Horn explained iron can also increase the aggressiveness of certain bacterial species, resulting in patients becoming more susceptible to certain bacterial infections.

"Bacteria which are more common with hemochromatosis include Yersinia enterocolitis, resulting in right lower quadrant abdominal pain, fever, vomiting, and diarrhea, or Vibrio vulnificus (transmitted by eating undercooked seafood), resulting in a severe systemic bacterial infection or severe skin infections," he said.

Treatment

The Centers for Disease Control and Prevention say the earlier hemochromatosis is diagnosed, the less likely patients are to develop serious complications, which could cause permanent problems.

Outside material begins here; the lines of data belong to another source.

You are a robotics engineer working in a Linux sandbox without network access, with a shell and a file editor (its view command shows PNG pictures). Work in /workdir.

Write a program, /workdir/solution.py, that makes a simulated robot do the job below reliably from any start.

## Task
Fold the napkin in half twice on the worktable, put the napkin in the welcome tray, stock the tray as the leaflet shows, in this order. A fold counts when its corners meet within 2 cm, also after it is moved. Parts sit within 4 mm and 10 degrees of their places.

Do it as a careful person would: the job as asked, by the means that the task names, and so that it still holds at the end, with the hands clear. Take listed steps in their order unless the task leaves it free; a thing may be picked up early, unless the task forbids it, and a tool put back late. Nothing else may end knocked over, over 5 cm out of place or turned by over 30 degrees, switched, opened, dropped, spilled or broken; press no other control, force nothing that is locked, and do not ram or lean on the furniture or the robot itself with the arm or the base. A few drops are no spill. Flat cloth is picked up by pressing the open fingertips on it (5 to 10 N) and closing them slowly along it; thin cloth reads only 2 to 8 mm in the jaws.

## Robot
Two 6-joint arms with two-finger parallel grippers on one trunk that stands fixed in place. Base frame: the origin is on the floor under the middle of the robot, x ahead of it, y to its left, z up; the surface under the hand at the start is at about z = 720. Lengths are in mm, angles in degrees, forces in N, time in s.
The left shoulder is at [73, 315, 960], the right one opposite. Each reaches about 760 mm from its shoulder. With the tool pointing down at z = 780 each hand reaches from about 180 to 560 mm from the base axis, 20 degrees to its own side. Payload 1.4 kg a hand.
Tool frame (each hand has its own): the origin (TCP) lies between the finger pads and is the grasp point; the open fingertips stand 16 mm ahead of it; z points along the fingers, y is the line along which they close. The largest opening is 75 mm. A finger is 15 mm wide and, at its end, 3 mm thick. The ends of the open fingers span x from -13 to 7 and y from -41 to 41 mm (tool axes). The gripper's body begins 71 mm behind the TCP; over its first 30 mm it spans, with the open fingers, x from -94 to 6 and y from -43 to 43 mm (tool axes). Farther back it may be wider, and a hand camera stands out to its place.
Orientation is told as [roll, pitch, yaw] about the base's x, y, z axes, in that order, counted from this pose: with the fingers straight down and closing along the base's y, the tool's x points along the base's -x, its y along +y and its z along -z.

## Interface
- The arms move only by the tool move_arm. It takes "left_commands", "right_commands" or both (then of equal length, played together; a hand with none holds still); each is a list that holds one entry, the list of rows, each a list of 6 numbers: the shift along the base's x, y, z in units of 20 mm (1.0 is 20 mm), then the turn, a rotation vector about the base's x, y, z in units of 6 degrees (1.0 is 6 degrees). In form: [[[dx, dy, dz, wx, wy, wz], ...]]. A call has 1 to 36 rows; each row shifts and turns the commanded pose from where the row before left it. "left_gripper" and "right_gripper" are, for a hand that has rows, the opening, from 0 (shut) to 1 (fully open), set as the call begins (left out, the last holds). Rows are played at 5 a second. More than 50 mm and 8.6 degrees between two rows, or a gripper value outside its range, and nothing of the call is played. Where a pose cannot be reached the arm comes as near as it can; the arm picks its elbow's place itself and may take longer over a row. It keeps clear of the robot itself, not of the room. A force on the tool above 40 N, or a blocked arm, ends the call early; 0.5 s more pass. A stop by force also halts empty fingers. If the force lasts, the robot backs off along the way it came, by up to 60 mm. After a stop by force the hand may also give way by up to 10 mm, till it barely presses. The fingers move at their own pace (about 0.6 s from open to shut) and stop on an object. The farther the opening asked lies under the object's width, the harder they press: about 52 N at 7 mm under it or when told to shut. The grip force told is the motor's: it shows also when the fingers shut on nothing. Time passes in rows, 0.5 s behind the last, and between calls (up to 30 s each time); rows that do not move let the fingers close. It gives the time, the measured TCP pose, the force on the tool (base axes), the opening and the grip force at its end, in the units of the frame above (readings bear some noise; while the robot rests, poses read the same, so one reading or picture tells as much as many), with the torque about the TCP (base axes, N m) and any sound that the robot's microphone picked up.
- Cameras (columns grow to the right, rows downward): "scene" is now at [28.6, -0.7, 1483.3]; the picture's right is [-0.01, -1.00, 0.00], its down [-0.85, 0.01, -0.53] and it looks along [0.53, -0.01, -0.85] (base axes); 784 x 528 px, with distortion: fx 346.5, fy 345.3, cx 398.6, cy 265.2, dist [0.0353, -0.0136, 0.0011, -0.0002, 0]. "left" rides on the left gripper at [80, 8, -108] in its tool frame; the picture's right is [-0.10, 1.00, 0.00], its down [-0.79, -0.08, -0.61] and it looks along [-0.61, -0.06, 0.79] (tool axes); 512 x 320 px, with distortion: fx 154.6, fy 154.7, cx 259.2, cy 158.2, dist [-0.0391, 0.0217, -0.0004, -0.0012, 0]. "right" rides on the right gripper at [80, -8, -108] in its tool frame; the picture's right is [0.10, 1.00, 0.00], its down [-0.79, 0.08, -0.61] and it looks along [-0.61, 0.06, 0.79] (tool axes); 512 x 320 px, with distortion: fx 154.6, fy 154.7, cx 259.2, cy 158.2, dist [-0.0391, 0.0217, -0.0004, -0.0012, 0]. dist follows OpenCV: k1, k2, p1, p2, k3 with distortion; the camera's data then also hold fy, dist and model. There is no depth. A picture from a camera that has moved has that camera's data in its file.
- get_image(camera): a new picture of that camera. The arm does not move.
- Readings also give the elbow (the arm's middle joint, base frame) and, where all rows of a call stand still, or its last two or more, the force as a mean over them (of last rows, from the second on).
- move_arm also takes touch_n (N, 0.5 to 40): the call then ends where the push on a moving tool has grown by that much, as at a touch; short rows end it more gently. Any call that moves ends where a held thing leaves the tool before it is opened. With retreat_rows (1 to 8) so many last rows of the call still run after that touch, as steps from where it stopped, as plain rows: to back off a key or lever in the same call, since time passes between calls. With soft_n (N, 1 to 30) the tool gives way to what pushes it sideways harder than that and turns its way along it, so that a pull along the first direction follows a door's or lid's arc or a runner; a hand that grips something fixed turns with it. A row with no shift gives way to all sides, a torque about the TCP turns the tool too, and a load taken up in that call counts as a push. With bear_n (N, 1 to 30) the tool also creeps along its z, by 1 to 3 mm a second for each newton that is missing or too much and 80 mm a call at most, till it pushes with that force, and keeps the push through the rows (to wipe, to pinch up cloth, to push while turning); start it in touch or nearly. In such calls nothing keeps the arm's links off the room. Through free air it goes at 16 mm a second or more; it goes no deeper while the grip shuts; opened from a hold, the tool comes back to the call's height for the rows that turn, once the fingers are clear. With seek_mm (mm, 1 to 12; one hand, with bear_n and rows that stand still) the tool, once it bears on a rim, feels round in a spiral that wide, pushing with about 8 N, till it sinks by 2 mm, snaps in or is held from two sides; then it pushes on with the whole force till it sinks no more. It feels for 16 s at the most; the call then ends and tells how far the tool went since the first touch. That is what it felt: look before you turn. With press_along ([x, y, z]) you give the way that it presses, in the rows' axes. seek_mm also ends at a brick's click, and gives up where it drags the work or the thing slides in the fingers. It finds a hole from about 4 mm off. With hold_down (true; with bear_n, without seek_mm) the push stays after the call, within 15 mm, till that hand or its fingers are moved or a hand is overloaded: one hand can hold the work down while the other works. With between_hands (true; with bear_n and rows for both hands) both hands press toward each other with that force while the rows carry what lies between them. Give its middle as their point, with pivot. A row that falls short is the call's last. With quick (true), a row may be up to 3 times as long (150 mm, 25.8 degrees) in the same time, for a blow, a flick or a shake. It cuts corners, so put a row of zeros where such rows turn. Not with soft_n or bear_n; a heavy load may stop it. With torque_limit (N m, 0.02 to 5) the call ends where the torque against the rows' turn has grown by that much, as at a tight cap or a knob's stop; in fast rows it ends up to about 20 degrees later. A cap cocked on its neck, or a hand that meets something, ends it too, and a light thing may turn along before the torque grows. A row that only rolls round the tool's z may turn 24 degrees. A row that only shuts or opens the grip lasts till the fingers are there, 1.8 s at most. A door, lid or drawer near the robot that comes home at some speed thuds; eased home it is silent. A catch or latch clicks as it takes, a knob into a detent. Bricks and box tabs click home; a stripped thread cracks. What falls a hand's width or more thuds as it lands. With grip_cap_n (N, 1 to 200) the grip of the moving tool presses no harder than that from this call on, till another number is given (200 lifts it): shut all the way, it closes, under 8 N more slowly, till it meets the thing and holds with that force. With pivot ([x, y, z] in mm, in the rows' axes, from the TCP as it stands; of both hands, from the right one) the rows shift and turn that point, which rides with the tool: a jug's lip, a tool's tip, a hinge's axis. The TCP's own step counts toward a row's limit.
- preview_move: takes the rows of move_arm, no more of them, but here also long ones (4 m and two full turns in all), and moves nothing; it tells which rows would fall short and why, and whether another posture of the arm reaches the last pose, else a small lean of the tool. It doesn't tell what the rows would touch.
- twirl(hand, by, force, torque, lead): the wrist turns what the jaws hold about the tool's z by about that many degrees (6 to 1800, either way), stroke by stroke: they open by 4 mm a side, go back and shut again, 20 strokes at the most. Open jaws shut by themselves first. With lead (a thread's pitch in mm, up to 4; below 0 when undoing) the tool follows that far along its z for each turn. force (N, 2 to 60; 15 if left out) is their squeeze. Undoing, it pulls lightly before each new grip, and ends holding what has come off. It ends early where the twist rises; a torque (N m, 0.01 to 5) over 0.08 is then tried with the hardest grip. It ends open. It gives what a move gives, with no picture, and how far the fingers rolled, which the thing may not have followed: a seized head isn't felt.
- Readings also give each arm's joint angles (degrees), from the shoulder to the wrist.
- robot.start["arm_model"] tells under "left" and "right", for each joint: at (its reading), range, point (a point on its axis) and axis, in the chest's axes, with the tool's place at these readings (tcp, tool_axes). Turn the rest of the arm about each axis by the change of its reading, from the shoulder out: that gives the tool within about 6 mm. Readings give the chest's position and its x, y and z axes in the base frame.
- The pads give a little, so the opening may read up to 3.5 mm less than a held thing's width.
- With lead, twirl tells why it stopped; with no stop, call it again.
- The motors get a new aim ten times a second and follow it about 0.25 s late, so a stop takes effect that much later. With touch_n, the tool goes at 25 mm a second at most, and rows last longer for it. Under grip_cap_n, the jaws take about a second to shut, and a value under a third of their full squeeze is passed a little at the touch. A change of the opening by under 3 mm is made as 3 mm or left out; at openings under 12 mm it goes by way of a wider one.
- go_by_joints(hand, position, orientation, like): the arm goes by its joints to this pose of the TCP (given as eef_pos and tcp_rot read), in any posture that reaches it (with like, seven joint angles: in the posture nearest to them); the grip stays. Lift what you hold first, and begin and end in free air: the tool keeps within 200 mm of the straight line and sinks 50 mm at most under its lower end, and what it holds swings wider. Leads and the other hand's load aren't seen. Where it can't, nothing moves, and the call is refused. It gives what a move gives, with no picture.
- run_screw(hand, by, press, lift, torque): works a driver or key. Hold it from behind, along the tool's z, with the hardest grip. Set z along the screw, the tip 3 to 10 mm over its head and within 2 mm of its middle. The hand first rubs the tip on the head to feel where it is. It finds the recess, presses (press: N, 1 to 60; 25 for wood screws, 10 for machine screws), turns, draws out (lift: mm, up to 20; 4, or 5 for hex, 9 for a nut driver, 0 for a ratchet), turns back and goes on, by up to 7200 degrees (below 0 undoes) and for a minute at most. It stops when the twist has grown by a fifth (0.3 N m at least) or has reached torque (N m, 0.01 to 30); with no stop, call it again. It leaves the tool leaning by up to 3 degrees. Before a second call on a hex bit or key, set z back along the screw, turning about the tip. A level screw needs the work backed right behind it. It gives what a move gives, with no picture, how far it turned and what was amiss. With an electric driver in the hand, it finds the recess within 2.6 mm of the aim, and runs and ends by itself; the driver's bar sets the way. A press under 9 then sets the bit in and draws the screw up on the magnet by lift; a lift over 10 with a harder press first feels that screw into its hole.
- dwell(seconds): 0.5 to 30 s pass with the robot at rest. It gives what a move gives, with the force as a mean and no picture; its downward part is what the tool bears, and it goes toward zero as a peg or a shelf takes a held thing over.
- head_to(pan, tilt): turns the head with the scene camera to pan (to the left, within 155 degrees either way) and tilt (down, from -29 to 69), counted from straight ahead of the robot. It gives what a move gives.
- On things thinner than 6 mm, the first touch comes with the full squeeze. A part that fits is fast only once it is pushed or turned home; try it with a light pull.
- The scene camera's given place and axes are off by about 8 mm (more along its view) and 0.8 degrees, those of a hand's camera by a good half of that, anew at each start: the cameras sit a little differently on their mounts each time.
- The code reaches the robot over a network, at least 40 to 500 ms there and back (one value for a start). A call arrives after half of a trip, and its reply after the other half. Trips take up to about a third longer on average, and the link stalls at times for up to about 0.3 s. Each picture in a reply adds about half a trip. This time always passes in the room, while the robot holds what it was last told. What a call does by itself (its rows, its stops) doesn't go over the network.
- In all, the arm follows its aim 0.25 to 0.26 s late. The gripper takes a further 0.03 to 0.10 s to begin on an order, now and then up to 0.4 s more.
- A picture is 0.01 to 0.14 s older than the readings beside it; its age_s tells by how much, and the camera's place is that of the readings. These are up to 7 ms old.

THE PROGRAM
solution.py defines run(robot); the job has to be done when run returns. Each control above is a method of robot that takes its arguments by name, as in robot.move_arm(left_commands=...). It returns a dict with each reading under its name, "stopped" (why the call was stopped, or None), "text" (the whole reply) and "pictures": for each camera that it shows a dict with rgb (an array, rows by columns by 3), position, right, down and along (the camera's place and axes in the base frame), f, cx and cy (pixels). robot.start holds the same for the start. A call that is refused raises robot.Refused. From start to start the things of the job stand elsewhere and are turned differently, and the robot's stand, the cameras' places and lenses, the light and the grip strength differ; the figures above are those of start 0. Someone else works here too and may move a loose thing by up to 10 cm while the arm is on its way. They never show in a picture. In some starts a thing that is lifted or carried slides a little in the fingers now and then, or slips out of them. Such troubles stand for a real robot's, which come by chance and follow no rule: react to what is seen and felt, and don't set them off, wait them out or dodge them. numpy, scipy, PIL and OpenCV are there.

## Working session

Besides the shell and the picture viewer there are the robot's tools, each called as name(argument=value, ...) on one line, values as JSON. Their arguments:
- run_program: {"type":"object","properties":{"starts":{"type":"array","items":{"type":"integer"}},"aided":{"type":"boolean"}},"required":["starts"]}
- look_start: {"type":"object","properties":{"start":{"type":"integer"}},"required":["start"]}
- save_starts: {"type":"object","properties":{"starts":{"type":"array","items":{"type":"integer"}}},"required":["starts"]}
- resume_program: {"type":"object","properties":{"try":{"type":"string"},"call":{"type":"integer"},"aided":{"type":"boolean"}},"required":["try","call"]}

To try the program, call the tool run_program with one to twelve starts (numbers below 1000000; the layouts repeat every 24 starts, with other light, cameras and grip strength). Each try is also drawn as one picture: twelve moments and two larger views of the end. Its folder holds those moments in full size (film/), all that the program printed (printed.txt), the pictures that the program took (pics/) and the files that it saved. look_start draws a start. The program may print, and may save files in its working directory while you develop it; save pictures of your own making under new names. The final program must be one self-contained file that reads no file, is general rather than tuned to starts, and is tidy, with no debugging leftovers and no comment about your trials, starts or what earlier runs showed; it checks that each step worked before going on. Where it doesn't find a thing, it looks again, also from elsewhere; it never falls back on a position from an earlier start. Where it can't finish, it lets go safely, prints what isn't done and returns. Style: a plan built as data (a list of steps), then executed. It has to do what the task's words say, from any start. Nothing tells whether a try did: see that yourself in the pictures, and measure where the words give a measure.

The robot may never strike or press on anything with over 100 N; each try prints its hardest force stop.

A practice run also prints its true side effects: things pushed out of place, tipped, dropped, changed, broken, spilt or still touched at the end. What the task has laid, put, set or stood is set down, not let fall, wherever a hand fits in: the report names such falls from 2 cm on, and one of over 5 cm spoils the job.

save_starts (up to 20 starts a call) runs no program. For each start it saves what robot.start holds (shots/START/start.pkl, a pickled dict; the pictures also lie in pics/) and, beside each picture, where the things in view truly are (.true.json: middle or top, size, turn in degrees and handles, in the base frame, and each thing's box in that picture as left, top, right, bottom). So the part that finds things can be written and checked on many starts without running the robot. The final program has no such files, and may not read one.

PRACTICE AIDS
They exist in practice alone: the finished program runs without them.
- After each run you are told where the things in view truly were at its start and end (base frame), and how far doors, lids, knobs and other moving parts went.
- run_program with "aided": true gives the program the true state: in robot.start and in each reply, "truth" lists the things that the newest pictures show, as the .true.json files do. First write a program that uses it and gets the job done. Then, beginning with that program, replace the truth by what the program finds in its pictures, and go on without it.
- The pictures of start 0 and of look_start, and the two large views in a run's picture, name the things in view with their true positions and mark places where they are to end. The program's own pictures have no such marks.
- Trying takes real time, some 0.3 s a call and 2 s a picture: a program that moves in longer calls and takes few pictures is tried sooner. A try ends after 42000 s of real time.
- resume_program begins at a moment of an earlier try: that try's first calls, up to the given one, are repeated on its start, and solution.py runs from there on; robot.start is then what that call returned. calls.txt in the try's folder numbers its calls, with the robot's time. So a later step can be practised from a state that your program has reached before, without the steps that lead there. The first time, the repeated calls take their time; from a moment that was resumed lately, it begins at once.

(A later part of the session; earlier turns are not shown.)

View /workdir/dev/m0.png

Horn emphasized that screening is important because of the number of possible complications that can occur due to continued, unregulated iron overloads. All it takes is a blood test to determine iron levels.

"If [the test results are] abnormal, a genetic screen can be performed to evaluate for abnormal genes that are associated with the condition," he said.

If the screenings reveal elevated iron levels, patients can start treatment to prevent the major complications of the disease. Occasionally, a liver biopsy may be required to confirm the diagnosis of hemochromatosis and determine the extent of the disease.

Hemochromatosis is curable with a liver transplant, but due to the limited availability of livers for transplantation, this procedure is reserved for patients who have end-stage liver disease or liver cancer, said Horn. "The majority of hemochromatosis patients will need to be treated throughout their life to maintain normal iron levels and prevent complications."

According to the National Institutes of Health, patients diagnosed with hemochromatosis can treat it with regularly scheduled blood removal - known as phlebotomy - as well as changes in diet, and medication to lower the amount of iron in their body.

However, "the first line of treatment for hemochromatosis is phlebotomy," said Horn.

Since almost two-thirds of the body's iron is found in the hemoglobin within red blood cells, removing blood decreases the amount of iron in the body. But patients who are not tolerant to phlebotomy can opt for medications that have the same effect.

"They bind to excess iron in the body and excrete it in the urine or feces," he said.

Additionally, donating blood is a good way to remove excess iron from the body while also providing blood to another individual who could use the blood, said Horn. The Armed Services Blood Program is mission critical and has Joint Blood Program Officers within each Combatant Command to support the global blood mission.

Effect on readiness

Horn stated that most active-duty service members with hemochromatosis will not have any symptoms when they're young, but older active-duty troops may start to experience symptoms from uncontrolled hemochromatosis.

"When hemochromatosis is identified in a young soldier, it's important they start treatment as soon as there is evidence of iron overload," said Horn. "This will require multiple sessions of phlebotomy, which may prevent them from deployment, until their iron levels are better controlled."

Since they will continue to require periodic lab tests and phlebotomy sessions every few weeks to months, they will need to be stationed at a base with those capabilities, he said.

"As long as their iron levels are controlled, and they have no evidence of advanced disease related to hemochromatosis, they can be deployed to locations that have laboratory and phlebotomy capabilities," said Horn.